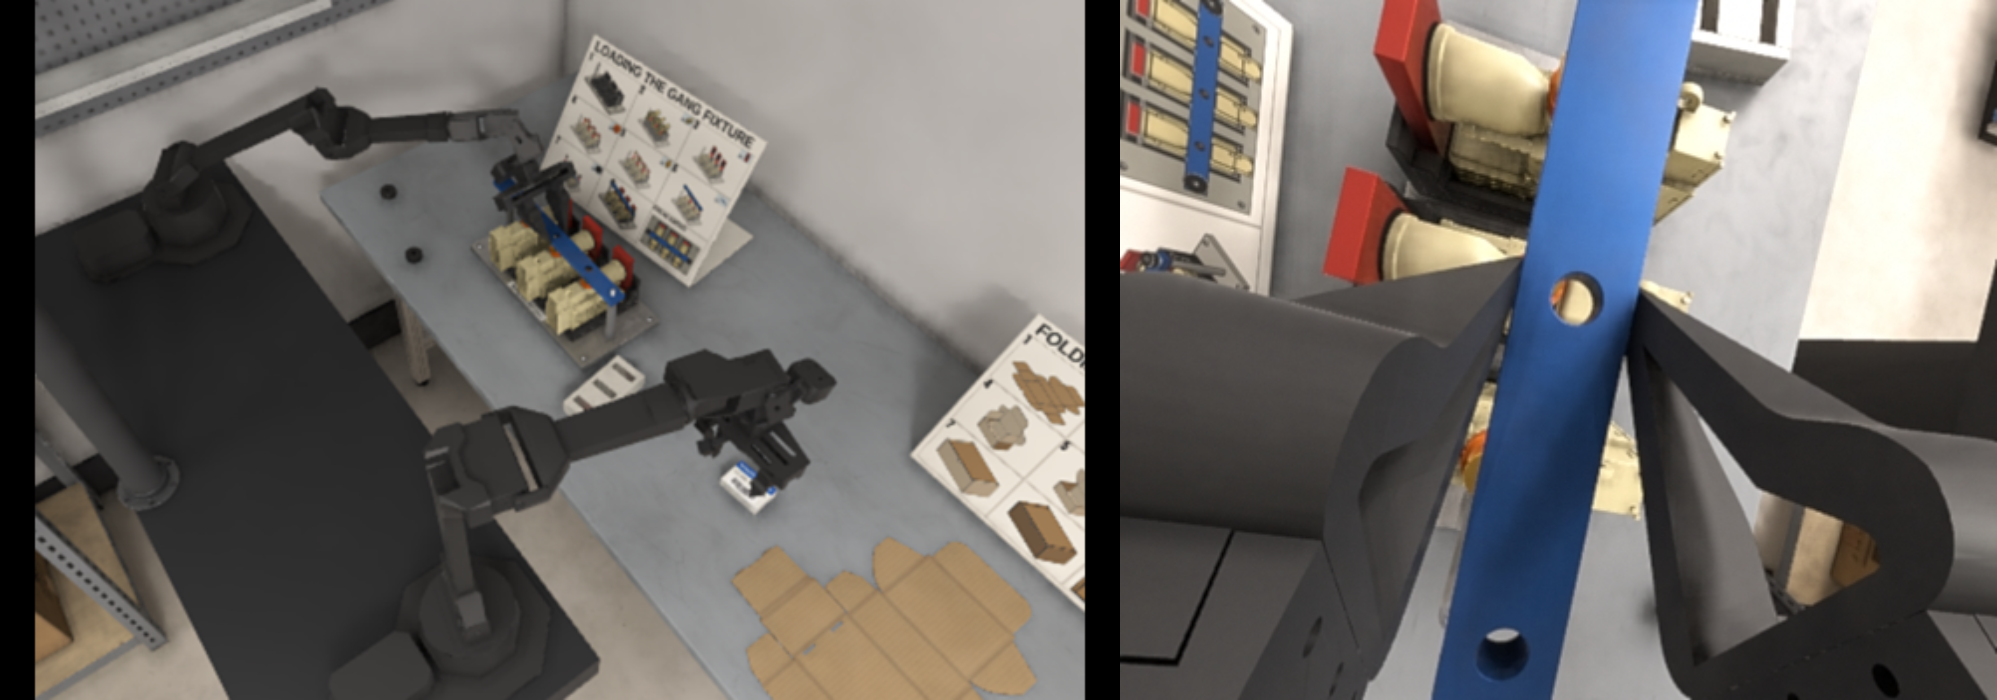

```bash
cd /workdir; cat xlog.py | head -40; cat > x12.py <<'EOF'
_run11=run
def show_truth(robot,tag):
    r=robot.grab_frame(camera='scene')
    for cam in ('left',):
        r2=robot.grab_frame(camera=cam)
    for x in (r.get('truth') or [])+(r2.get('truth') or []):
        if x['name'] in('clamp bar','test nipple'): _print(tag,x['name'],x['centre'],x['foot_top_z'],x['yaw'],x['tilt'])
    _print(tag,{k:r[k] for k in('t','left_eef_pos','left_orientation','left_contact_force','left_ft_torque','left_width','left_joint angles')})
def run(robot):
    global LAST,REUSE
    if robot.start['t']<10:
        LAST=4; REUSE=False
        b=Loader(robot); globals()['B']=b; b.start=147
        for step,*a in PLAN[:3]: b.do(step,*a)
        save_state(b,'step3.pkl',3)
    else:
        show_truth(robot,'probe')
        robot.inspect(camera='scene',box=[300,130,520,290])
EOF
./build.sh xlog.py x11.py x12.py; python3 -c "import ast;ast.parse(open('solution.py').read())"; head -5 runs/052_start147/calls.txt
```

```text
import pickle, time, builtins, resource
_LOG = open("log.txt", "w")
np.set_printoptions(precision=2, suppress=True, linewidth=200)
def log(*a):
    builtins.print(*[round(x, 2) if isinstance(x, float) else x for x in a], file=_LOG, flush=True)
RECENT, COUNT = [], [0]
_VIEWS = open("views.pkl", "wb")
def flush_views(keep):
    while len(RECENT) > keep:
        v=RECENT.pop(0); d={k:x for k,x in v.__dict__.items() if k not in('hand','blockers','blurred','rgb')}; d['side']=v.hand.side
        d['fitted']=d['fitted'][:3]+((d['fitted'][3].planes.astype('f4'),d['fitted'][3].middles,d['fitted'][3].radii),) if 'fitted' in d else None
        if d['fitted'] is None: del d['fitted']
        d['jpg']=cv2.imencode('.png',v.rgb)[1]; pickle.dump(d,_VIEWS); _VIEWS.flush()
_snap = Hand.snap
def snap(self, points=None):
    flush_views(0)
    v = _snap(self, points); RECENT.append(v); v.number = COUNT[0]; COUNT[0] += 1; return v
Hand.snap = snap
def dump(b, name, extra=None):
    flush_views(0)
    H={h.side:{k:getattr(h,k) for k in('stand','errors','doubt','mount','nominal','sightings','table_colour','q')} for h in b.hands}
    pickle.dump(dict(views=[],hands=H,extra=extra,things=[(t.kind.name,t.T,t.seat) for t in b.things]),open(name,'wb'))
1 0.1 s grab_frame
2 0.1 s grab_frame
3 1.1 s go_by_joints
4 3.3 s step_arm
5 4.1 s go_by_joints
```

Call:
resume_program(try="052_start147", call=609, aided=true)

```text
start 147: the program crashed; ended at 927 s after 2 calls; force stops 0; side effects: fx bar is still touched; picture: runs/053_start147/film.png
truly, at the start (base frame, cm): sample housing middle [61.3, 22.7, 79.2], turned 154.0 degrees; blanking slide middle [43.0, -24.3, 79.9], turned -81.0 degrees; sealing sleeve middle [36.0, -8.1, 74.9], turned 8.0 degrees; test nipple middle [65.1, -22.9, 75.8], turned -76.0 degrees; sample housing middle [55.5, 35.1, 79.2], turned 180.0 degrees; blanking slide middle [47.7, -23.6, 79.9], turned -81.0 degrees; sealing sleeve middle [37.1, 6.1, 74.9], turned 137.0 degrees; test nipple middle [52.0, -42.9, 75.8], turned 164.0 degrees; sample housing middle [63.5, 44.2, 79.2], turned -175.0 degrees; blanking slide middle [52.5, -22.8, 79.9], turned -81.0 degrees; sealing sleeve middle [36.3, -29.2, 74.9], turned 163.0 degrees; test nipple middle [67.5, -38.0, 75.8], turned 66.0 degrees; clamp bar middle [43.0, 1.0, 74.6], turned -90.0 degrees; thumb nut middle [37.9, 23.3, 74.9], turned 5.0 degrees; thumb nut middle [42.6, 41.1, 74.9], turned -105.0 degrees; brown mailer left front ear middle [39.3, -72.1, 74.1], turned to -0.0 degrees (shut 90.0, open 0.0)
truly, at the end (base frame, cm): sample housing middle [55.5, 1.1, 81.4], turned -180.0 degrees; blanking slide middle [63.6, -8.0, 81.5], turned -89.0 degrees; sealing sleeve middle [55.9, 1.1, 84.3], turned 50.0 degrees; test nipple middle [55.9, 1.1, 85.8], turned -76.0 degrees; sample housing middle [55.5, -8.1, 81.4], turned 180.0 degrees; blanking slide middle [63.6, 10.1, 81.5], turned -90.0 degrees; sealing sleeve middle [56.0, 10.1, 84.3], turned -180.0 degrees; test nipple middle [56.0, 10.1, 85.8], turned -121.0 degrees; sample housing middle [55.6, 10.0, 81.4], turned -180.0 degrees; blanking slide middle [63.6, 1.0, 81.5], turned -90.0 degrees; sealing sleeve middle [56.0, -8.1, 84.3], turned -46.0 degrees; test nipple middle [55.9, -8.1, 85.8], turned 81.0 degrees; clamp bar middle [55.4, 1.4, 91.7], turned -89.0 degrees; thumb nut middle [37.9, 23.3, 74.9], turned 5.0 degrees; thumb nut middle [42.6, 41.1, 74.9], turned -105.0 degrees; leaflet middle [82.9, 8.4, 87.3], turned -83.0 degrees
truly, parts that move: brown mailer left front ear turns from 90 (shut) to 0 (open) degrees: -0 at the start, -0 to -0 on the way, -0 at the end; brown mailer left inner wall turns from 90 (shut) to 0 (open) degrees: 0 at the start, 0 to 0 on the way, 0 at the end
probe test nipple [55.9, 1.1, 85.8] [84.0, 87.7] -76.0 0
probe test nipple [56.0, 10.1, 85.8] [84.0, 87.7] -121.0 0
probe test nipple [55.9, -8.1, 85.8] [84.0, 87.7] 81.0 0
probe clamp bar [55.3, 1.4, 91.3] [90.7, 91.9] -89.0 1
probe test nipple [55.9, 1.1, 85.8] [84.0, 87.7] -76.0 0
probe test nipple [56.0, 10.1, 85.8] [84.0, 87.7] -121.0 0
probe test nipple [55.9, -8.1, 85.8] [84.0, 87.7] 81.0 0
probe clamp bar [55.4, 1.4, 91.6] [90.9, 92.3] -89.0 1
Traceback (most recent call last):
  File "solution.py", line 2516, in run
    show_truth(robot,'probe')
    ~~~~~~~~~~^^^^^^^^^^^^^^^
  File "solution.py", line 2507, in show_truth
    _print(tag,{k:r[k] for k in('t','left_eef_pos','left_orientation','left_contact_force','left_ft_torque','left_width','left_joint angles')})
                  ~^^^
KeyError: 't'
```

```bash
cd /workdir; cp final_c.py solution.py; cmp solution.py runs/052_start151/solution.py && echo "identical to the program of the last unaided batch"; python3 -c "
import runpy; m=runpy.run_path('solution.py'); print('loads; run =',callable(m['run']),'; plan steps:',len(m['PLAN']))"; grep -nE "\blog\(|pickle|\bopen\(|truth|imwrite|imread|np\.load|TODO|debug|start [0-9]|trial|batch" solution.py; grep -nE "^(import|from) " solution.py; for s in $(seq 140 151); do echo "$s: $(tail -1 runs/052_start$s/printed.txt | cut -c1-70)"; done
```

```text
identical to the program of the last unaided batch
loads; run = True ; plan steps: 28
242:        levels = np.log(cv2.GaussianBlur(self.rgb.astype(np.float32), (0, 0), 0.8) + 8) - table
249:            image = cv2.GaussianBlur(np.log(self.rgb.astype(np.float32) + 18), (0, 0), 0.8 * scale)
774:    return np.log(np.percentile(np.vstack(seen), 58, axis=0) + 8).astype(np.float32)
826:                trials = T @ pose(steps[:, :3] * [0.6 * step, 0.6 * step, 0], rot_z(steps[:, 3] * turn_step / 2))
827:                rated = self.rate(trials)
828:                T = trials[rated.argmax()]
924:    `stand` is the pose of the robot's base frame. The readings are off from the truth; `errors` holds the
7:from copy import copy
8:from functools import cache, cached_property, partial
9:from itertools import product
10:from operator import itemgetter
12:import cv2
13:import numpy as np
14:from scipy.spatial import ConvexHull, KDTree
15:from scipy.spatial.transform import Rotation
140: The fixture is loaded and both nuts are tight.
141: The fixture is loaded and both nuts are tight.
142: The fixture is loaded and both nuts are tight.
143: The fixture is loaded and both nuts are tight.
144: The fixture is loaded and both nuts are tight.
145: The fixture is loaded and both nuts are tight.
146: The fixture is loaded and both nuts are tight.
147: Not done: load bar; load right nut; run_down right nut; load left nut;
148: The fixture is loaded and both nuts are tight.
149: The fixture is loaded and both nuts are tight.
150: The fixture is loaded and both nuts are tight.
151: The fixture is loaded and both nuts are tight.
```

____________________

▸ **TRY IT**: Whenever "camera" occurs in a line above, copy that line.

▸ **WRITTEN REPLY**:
    r=robot.grab_frame(camera='scene')
        r2=robot.grab_frame(camera=cam)
        robot.inspect(camera='scene',box=[300,130,520,290])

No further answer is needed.